Inflammation-induced GLP-1R promoter hypermethylation limits GLP-1RA efficacy in acute lung injury, with GLP-1R restoration improving outcomes.

Acute lung injury (ALI) and acute respiratory distress syndrome (ARDS) represent critical conditions with high mortality and limited therapeutic options. While GLP-1 receptor agonists (GLP-1RAs) possess potent anti-inflammatory properties, their efficacy in ALI has been controversial, suggesting an underlying mechanism limiting their protective effects. Understanding this therapeutic resistance is crucial for developing more effective treatments for severe lung inflammation. This research investigates the molecular basis for the heterogeneous response to GLP-1RAs in ALI.

Researchers established an ALI mouse model and utilized three cell lines: vascular endothelial cells, human bronchial epithelial cells, and mouse alveolar epithelial cells. Inflammation was induced via lipopolysaccharide (LPS) stimulation. They characterized GLP-1R expression and investigated epigenetic modifications using assay for transposase-accessible chromatin sequencing, targeted bisulfite sequencing, and western blotting. Interventions included GLP-1RA treatment, lentivirus-mediated GLP1R overexpression in cells, and adeno-associated virus-mediated Glp1r restoration in mice, compared against GLP-1RA monotherapy.
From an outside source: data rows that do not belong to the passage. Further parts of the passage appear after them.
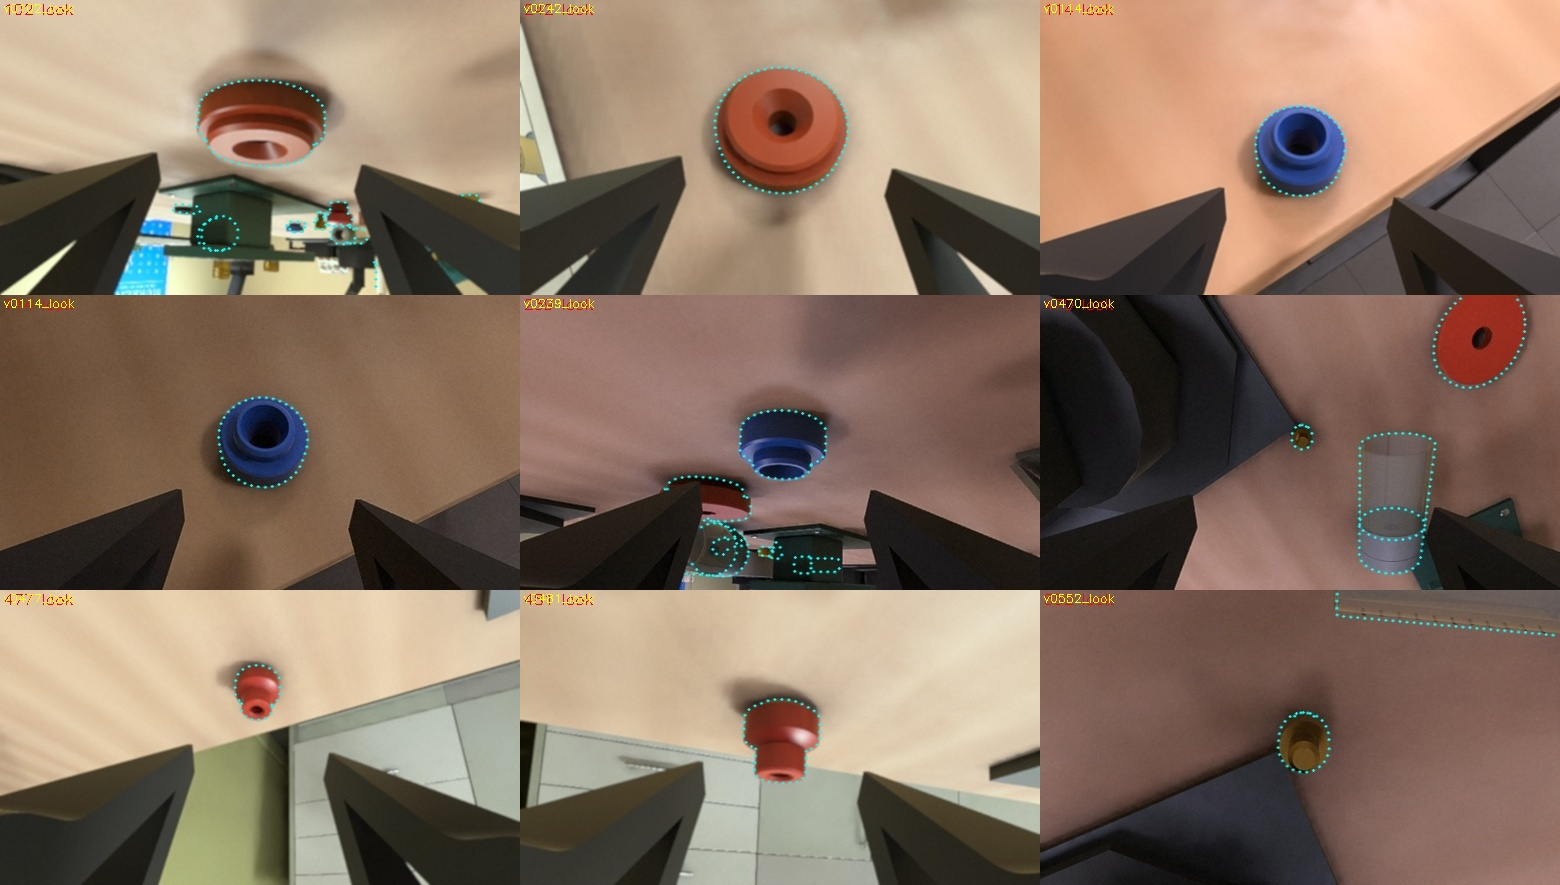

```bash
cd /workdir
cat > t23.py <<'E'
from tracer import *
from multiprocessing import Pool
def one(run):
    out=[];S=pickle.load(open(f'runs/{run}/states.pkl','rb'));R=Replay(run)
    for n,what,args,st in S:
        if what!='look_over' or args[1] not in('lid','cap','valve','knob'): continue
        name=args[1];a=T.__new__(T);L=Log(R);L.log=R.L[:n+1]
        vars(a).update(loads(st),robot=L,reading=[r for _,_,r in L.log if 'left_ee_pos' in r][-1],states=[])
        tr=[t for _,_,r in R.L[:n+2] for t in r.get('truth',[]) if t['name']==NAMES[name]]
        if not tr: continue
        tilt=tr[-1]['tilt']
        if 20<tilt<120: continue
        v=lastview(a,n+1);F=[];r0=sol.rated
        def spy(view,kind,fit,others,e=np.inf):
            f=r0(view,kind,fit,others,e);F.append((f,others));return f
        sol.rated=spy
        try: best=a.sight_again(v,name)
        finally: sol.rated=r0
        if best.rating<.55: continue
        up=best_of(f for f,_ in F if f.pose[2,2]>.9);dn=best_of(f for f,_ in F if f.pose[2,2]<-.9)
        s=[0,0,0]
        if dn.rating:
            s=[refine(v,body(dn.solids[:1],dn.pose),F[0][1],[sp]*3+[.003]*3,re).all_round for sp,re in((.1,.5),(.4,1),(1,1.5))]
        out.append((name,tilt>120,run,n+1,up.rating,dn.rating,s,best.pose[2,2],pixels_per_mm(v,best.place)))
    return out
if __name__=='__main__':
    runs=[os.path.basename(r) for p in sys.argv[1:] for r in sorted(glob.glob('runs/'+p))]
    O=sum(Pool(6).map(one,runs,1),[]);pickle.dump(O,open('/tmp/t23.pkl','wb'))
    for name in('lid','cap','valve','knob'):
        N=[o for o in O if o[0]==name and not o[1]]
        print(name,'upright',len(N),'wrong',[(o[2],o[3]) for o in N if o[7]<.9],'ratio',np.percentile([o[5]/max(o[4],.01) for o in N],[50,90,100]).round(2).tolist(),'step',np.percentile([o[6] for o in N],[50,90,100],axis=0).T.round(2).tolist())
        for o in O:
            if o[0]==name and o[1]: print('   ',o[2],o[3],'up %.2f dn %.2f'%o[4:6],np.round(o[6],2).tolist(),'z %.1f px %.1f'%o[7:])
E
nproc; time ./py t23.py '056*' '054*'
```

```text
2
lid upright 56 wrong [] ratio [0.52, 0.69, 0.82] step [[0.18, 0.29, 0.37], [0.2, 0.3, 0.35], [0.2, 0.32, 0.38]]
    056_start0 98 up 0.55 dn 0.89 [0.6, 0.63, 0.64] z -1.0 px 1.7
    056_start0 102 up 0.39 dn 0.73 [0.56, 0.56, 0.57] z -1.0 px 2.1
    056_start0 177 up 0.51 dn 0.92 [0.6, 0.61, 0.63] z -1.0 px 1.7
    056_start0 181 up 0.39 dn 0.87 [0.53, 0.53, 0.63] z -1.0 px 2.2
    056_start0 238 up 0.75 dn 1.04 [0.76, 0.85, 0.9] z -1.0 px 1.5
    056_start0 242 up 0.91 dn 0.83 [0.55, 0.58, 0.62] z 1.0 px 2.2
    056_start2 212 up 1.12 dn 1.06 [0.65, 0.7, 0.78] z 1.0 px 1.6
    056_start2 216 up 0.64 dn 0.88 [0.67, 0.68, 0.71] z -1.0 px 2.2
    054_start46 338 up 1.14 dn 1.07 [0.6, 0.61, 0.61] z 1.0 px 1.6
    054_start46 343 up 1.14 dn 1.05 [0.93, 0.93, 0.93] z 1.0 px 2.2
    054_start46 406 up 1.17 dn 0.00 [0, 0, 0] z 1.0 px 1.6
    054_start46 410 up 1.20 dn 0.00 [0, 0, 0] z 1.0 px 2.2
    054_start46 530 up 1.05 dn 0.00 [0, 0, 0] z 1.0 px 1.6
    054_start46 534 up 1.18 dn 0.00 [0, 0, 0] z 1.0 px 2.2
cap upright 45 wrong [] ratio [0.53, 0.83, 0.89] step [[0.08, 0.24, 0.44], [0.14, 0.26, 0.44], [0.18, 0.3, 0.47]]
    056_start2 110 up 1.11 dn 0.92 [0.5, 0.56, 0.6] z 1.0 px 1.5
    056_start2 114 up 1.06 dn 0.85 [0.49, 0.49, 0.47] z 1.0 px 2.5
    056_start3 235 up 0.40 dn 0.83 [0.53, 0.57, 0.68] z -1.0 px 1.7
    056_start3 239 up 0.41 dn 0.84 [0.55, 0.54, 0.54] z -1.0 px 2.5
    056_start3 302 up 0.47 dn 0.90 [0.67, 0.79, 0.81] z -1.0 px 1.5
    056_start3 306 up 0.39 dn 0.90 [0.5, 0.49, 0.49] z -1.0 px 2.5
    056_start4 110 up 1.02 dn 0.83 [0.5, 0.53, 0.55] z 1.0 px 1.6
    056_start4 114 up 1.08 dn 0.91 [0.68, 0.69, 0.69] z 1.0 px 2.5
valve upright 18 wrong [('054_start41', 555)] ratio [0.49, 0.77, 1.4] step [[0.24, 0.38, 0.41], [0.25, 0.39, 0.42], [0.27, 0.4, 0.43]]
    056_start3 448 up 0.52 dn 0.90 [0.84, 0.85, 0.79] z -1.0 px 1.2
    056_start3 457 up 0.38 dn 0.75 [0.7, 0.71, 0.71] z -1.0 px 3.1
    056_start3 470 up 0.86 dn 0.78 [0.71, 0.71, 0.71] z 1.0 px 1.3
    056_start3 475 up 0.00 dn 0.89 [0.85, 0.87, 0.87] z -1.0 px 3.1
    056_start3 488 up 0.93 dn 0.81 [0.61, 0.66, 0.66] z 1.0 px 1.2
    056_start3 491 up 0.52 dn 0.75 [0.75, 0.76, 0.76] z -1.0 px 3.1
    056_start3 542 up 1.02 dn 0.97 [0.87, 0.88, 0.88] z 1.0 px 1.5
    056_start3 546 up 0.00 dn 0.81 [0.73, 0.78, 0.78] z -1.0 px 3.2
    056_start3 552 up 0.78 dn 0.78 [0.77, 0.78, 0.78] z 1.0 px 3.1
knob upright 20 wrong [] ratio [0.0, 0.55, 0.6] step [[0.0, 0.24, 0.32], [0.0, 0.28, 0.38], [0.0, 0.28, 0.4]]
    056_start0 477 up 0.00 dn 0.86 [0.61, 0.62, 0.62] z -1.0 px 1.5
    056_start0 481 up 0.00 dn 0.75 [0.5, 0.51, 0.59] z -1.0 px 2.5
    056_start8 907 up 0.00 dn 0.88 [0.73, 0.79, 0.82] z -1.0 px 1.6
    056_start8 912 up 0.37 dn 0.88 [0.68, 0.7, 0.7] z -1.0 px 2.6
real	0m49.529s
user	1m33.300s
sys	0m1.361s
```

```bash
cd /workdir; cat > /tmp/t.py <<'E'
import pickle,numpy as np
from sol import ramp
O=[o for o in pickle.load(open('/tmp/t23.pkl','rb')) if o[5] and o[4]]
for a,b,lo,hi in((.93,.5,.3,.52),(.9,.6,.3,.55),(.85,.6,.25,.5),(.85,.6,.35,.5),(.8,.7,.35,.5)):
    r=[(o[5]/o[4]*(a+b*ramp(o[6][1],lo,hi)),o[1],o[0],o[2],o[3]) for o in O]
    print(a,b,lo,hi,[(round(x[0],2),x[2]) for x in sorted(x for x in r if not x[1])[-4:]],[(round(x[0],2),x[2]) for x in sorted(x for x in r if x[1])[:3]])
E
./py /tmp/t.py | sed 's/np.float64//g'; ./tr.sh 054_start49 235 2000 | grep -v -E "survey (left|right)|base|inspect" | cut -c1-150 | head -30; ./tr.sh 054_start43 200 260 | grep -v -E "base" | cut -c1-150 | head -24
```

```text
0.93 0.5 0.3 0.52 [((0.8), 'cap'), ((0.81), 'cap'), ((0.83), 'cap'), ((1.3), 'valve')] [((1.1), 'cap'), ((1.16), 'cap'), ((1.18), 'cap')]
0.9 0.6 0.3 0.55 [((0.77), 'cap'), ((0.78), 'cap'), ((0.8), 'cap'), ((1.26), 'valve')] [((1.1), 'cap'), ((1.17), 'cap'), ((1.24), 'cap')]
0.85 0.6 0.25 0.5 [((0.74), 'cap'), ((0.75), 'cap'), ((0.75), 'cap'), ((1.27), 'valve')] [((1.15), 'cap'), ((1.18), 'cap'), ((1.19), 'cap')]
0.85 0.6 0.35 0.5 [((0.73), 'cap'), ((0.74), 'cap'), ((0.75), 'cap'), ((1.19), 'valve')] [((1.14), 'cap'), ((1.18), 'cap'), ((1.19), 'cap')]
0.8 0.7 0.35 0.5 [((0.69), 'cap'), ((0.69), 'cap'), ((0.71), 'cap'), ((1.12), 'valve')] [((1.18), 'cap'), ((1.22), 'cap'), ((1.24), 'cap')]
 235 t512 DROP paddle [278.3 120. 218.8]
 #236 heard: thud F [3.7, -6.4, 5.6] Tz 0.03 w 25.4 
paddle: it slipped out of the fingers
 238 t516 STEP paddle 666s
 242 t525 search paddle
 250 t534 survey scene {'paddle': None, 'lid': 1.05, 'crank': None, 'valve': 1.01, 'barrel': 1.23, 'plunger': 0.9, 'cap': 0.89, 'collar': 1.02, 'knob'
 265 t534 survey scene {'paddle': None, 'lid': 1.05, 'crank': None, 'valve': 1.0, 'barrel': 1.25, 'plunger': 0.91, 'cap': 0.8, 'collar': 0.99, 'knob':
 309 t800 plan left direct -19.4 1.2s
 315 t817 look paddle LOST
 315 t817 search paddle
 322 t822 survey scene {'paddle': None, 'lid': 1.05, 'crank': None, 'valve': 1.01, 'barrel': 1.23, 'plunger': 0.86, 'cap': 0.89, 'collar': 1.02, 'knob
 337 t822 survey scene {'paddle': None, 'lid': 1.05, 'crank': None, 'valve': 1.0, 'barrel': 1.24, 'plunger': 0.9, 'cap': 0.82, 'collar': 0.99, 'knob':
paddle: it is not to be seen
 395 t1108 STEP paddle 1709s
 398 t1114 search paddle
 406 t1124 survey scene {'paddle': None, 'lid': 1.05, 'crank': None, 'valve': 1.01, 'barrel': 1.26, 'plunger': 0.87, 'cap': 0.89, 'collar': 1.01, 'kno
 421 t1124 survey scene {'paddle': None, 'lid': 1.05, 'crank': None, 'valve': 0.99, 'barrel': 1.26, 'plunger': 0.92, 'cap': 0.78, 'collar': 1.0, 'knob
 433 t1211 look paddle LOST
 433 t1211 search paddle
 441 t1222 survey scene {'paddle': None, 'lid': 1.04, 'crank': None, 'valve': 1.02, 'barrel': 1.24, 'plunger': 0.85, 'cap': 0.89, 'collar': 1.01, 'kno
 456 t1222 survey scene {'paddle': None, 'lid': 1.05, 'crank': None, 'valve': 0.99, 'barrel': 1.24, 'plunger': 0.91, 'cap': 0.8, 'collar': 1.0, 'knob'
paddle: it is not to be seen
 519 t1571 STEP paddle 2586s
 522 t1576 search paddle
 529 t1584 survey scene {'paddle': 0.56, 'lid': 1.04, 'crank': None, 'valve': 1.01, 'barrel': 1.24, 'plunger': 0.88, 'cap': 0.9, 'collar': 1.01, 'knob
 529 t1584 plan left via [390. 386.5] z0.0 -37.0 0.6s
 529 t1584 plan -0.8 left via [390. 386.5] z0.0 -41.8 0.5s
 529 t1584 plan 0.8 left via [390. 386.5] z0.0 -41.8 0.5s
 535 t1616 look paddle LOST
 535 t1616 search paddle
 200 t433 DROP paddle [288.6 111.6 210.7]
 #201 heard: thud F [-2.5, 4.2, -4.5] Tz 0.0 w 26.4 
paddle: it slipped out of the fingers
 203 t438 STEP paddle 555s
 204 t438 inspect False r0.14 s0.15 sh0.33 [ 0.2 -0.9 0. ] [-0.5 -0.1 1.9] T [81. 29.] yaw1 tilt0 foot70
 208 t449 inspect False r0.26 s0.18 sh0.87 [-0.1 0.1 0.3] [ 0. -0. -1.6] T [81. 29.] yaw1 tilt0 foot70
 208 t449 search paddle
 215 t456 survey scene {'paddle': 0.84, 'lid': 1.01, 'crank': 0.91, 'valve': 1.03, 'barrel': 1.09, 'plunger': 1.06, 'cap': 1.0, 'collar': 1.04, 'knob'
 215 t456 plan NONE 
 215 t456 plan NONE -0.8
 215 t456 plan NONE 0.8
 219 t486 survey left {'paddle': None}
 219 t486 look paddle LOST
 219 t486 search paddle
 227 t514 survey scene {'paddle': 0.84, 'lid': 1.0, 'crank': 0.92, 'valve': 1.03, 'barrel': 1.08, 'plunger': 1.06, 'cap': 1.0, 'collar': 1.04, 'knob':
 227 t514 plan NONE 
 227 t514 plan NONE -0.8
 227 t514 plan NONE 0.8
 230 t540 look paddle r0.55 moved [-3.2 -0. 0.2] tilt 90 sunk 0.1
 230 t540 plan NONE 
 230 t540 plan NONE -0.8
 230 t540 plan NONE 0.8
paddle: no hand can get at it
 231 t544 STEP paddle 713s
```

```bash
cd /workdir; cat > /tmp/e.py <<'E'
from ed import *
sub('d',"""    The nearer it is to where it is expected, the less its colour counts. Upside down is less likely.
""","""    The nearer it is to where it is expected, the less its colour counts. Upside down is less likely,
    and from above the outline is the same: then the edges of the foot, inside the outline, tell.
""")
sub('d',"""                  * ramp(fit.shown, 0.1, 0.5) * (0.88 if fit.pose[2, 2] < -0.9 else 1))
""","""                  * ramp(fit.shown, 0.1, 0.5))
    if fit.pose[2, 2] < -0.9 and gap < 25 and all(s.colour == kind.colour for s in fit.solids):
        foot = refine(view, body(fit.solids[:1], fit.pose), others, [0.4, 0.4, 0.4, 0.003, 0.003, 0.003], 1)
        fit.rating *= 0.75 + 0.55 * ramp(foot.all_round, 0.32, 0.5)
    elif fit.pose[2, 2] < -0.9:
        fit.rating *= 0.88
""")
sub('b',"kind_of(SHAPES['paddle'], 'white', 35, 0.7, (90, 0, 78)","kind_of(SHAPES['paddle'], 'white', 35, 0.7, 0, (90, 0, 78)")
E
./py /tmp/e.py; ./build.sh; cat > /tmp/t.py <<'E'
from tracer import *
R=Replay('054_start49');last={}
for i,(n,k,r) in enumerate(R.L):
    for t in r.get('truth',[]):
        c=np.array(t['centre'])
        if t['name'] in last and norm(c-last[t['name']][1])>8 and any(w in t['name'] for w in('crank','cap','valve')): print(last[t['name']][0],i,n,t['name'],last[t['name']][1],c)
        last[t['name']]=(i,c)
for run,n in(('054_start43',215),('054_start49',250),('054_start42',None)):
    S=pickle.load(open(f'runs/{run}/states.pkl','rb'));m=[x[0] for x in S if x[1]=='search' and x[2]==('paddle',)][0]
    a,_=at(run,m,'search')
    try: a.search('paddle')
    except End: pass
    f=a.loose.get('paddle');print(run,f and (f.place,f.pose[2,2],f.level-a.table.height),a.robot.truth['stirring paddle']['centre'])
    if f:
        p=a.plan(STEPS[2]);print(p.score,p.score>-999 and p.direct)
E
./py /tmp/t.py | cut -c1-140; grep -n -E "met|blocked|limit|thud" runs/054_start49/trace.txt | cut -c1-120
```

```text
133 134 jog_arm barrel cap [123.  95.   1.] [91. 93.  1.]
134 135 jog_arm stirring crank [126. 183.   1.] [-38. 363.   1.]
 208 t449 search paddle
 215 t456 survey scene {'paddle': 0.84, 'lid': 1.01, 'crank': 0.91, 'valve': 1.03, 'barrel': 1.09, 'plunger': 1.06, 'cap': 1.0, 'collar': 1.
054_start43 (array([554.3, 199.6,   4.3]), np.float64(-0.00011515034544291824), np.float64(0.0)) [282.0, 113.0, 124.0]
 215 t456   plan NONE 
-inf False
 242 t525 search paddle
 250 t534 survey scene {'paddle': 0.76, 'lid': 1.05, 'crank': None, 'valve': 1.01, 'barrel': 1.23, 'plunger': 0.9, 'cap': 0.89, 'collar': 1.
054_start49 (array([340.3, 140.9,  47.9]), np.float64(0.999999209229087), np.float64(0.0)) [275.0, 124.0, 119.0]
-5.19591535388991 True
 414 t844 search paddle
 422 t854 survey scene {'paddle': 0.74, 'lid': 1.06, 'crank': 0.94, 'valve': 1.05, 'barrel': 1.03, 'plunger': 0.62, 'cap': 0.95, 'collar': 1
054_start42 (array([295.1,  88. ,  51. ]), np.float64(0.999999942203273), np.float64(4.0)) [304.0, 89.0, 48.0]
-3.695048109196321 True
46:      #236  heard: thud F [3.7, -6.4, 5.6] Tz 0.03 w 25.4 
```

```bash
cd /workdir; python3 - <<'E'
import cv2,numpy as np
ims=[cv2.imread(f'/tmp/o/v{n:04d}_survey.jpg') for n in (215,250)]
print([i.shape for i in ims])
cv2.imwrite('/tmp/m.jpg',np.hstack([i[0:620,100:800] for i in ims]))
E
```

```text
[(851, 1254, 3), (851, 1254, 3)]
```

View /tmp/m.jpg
In vivo, the study revealed significant transcriptional repression of GLP-1R in the lung tissues of ALI mice. Consistently, lipopolysaccharide (LPS) stimulation markedly reduced GLP-1R expression across all three tested cell lines. Mechanistically, integrated analyses demonstrated that LPS upregulated DNA methyltransferase 3A/3B expression. This upregulation induced hypermethylation of the GLP-1R promoter, which in turn reduced chromatin accessibility and ultimately triggered GLP-1R transcriptional silencing. This inflammation-mediated epigenetic blockade was identified as a key contributor to therapeutic resistance of vascular endothelial cells to the anti-inflammatory effects of GLP-1RAs. > Lentivirus-mediated GLP1R overexpression in vascular endothelial cells effectively restored the anti-inflammatory capacity of GLP-1RAs and ameliorated cellular energy metabolism disorders. Furthermore, in vivo experiments validated that adeno-associated virus-mediated Glp1r restoration in the lungs of ALI mice exerted superior protective effects compared with GLP-1RA monotherapy.